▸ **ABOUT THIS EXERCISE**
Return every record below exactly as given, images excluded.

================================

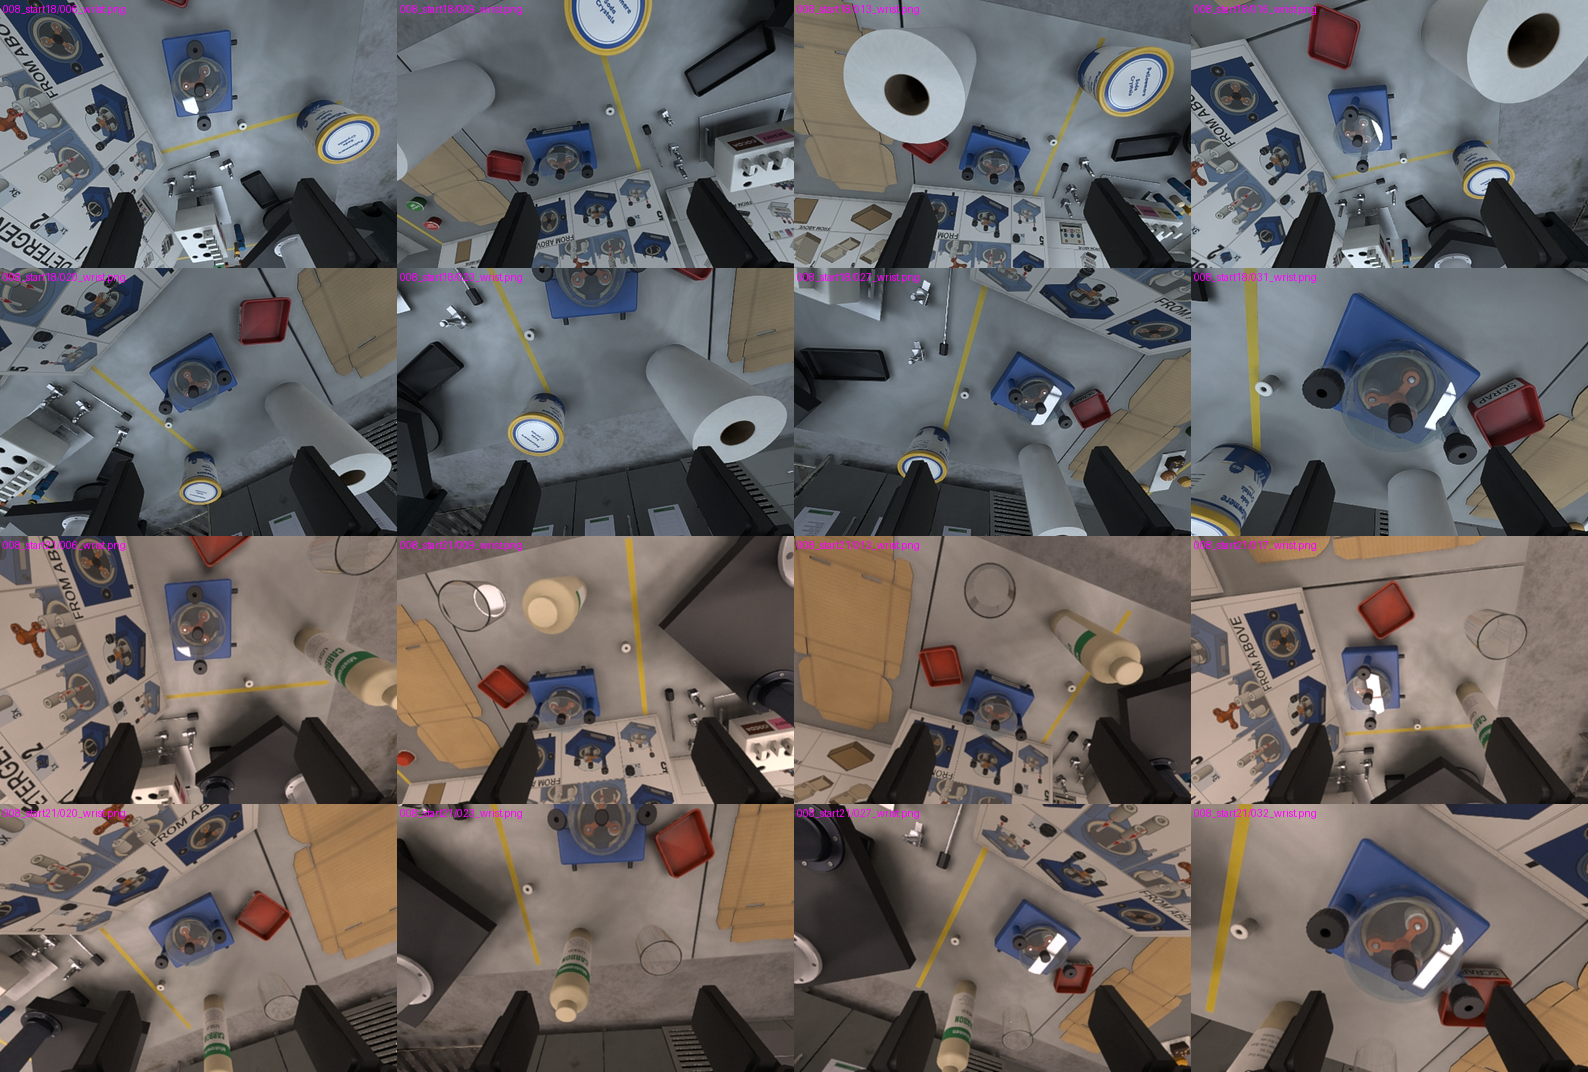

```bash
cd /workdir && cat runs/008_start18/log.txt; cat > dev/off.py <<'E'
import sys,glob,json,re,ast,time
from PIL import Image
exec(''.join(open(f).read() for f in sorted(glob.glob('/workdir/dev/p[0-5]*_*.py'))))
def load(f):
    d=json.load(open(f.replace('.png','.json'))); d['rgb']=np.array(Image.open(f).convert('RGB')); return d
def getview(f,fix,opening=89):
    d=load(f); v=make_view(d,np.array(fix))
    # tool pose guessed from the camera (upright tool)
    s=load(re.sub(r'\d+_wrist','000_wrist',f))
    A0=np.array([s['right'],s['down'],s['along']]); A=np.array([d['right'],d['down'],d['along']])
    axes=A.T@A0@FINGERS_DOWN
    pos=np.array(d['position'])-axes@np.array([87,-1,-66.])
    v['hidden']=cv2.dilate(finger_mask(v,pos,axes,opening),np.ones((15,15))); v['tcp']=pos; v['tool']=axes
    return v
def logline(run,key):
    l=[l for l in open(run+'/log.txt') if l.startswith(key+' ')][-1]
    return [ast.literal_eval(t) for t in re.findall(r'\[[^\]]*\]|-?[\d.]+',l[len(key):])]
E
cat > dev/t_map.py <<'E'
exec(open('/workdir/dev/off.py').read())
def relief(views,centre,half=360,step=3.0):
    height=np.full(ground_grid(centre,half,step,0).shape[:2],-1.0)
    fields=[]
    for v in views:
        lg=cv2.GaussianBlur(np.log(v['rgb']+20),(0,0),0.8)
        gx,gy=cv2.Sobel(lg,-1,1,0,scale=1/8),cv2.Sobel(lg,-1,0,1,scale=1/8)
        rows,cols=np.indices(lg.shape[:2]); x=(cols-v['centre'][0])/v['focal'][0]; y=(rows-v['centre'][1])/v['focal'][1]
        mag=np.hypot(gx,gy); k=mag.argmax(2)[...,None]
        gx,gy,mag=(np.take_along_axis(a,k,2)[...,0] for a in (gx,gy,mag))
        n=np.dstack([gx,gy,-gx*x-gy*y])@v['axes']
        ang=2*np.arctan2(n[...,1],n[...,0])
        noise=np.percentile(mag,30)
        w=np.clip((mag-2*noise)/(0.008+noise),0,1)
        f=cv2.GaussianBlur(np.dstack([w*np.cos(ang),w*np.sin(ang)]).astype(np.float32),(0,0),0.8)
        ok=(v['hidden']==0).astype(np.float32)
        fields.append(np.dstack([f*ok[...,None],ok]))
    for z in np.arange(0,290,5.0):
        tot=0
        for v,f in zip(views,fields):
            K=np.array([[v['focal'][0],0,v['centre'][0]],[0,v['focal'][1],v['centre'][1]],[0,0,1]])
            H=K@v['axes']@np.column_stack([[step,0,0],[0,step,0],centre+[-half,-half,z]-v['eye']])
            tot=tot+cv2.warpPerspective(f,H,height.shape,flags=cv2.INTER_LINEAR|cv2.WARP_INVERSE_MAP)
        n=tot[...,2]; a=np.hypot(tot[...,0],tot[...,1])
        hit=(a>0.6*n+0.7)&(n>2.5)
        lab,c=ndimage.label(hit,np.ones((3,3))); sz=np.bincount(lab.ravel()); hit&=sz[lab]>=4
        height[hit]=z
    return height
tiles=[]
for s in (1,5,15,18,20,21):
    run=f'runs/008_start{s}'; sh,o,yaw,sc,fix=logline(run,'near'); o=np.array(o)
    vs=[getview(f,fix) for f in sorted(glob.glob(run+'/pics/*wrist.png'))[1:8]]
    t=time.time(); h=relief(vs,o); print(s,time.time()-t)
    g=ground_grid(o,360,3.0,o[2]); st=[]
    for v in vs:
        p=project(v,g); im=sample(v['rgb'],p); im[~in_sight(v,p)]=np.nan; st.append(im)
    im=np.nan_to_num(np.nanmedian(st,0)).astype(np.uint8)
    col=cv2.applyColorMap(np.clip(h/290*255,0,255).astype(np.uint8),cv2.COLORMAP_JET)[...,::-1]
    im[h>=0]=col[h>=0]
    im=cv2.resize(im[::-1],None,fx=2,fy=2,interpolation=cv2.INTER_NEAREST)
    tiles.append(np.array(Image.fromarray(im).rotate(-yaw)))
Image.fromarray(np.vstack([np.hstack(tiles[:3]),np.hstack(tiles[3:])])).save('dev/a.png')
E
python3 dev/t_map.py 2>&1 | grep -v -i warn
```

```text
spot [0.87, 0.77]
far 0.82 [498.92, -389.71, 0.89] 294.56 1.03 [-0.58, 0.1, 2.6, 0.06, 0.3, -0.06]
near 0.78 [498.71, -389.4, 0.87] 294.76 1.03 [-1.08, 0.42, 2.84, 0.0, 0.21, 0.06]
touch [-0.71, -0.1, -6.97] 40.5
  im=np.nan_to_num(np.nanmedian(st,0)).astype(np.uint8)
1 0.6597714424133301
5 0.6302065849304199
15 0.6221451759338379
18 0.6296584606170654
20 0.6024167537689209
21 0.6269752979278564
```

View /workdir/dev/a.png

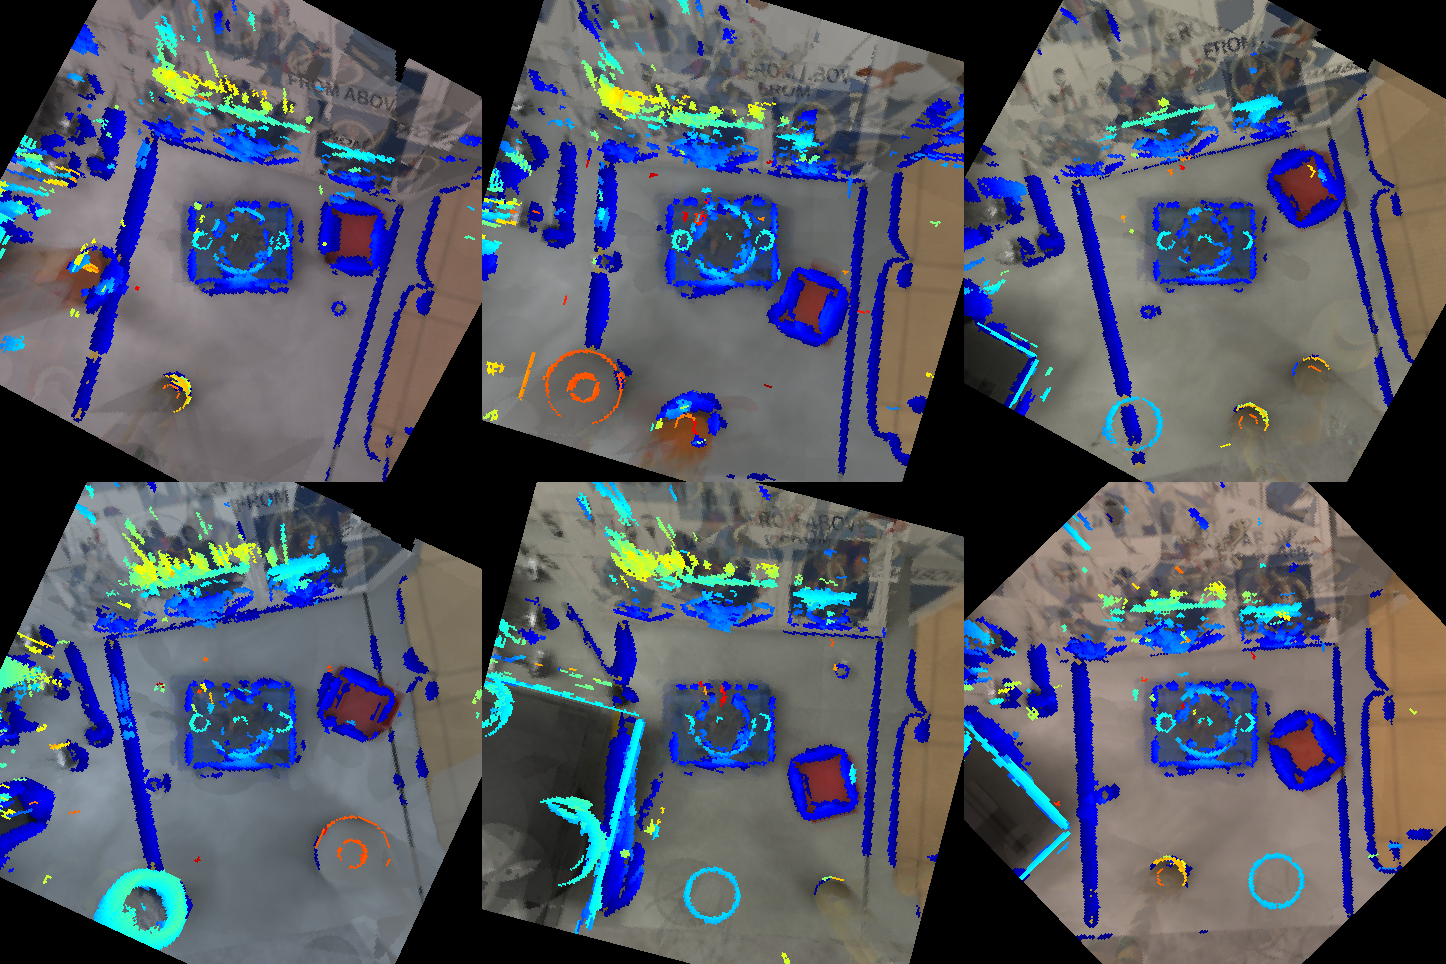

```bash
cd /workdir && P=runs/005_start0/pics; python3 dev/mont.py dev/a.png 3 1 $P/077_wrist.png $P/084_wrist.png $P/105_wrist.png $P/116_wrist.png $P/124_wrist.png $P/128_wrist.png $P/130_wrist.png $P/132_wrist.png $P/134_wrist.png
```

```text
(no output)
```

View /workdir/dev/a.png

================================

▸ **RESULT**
```bash
cd /workdir && cat runs/008_start18/log.txt; cat > dev/off.py <<'E'
import sys,glob,json,re,ast,time
from PIL import Image
exec(''.join(open(f).read() for f in sorted(glob.glob('/workdir/dev/p[0-5]*_*.py'))))
def load(f):
    d=json.load(open(f.replace('.png','.json'))); d['rgb']=np.array(Image.open(f).convert('RGB')); return d
def getview(f,fix,opening=89):
    d=load(f); v=make_view(d,np.array(fix))
    # tool pose guessed from the camera (upright tool)
    s=load(re.sub(r'\d+_wrist','000_wrist',f))
    A0=np.array([s['right'],s['down'],s['along']]); A=np.array([d['right'],d['down'],d['along']])
    axes=A.T@A0@FINGERS_DOWN
    pos=np.array(d['position'])-axes@np.array([87,-1,-66.])
    v['hidden']=cv2.dilate(finger_mask(v,pos,axes,opening),np.ones((15,15))); v['tcp']=pos; v['tool']=axes
    return v
def logline(run,key):
    l=[l for l in open(run+'/log.txt') if l.startswith(key+' ')][-1]
    return [ast.literal_eval(t) for t in re.findall(r'\[[^\]]*\]|-?[\d.]+',l[len(key):])]
E
cat > dev/t_map.py <<'E'
exec(open('/workdir/dev/off.py').read())
def relief(views,centre,half=360,step=3.0):
    height=np.full(ground_grid(centre,half,step,0).shape[:2],-1.0)
    fields=[]
    for v in views:
        lg=cv2.GaussianBlur(np.log(v['rgb']+20),(0,0),0.8)
        gx,gy=cv2.Sobel(lg,-1,1,0,scale=1/8),cv2.Sobel(lg,-1,0,1,scale=1/8)
        rows,cols=np.indices(lg.shape[:2]); x=(cols-v['centre'][0])/v['focal'][0]; y=(rows-v['centre'][1])/v['focal'][1]
        mag=np.hypot(gx,gy); k=mag.argmax(2)[...,None]
        gx,gy,mag=(np.take_along_axis(a,k,2)[...,0] for a in (gx,gy,mag))
        n=np.dstack([gx,gy,-gx*x-gy*y])@v['axes']
        ang=2*np.arctan2(n[...,1],n[...,0])
        noise=np.percentile(mag,30)
        w=np.clip((mag-2*noise)/(0.008+noise),0,1)
        f=cv2.GaussianBlur(np.dstack([w*np.cos(ang),w*np.sin(ang)]).astype(np.float32),(0,0),0.8)
        ok=(v['hidden']==0).astype(np.float32)
        fields.append(np.dstack([f*ok[...,None],ok]))
    for z in np.arange(0,290,5.0):
        tot=0
        for v,f in zip(views,fields):
            K=np.array([[v['focal'][0],0,v['centre'][0]],[0,v['focal'][1],v['centre'][1]],[0,0,1]])
            H=K@v['axes']@np.column_stack([[step,0,0],[0,step,0],centre+[-half,-half,z]-v['eye']])
            tot=tot+cv2.warpPerspective(f,H,height.shape,flags=cv2.INTER_LINEAR|cv2.WARP_INVERSE_MAP)
        n=tot[...,2]; a=np.hypot(tot[...,0],tot[...,1])
        hit=(a>0.6*n+0.7)&(n>2.5)
        lab,c=ndimage.label(hit,np.ones((3,3))); sz=np.bincount(lab.ravel()); hit&=sz[lab]>=4
        height[hit]=z
    return height
tiles=[]
for s in (1,5,15,18,20,21):
    run=f'runs/008_start{s}'; sh,o,yaw,sc,fix=logline(run,'near'); o=np.array(o)
    vs=[getview(f,fix) for f in sorted(glob.glob(run+'/pics/*wrist.png'))[1:8]]
    t=time.time(); h=relief(vs,o); print(s,time.time()-t)
    g=ground_grid(o,360,3.0,o[2]); st=[]
    for v in vs:
        p=project(v,g); im=sample(v['rgb'],p); im[~in_sight(v,p)]=np.nan; st.append(im)
    im=np.nan_to_num(np.nanmedian(st,0)).astype(np.uint8)
    col=cv2.applyColorMap(np.clip(h/290*255,0,255).astype(np.uint8),cv2.COLORMAP_JET)[...,::-1]
    im[h>=0]=col[h>=0]
    im=cv2.resize(im[::-1],None,fx=2,fy=2,interpolation=cv2.INTER_NEAREST)
    tiles.append(np.array(Image.fromarray(im).rotate(-yaw)))
Image.fromarray(np.vstack([np.hstack(tiles[:3]),np.hstack(tiles[3:])])).save('dev/a.png')
E
python3 dev/t_map.py 2>&1 | grep -v -i warn
```

```text
spot [0.87, 0.77]
far 0.82 [498.92, -389.71, 0.89] 294.56 1.03 [-0.58, 0.1, 2.6, 0.06, 0.3, -0.06]
near 0.78 [498.71, -389.4, 0.87] 294.76 1.03 [-1.08, 0.42, 2.84, 0.0, 0.21, 0.06]
touch [-0.71, -0.1, -6.97] 40.5
  im=np.nan_to_num(np.nanmedian(st,0)).astype(np.uint8)
1 0.6597714424133301
5 0.6302065849304199
15 0.6221451759338379
18 0.6296584606170654
20 0.6024167537689209
21 0.6269752979278564
```

View /workdir/dev/a.png


```bash
cd /workdir && P=runs/005_start0/pics; python3 dev/mont.py dev/a.png 3 1 $P/077_wrist.png $P/084_wrist.png $P/105_wrist.png $P/116_wrist.png $P/124_wrist.png $P/128_wrist.png $P/130_wrist.png $P/132_wrist.png $P/134_wrist.png
```

```text
(no output)
```

View /workdir/dev/a.png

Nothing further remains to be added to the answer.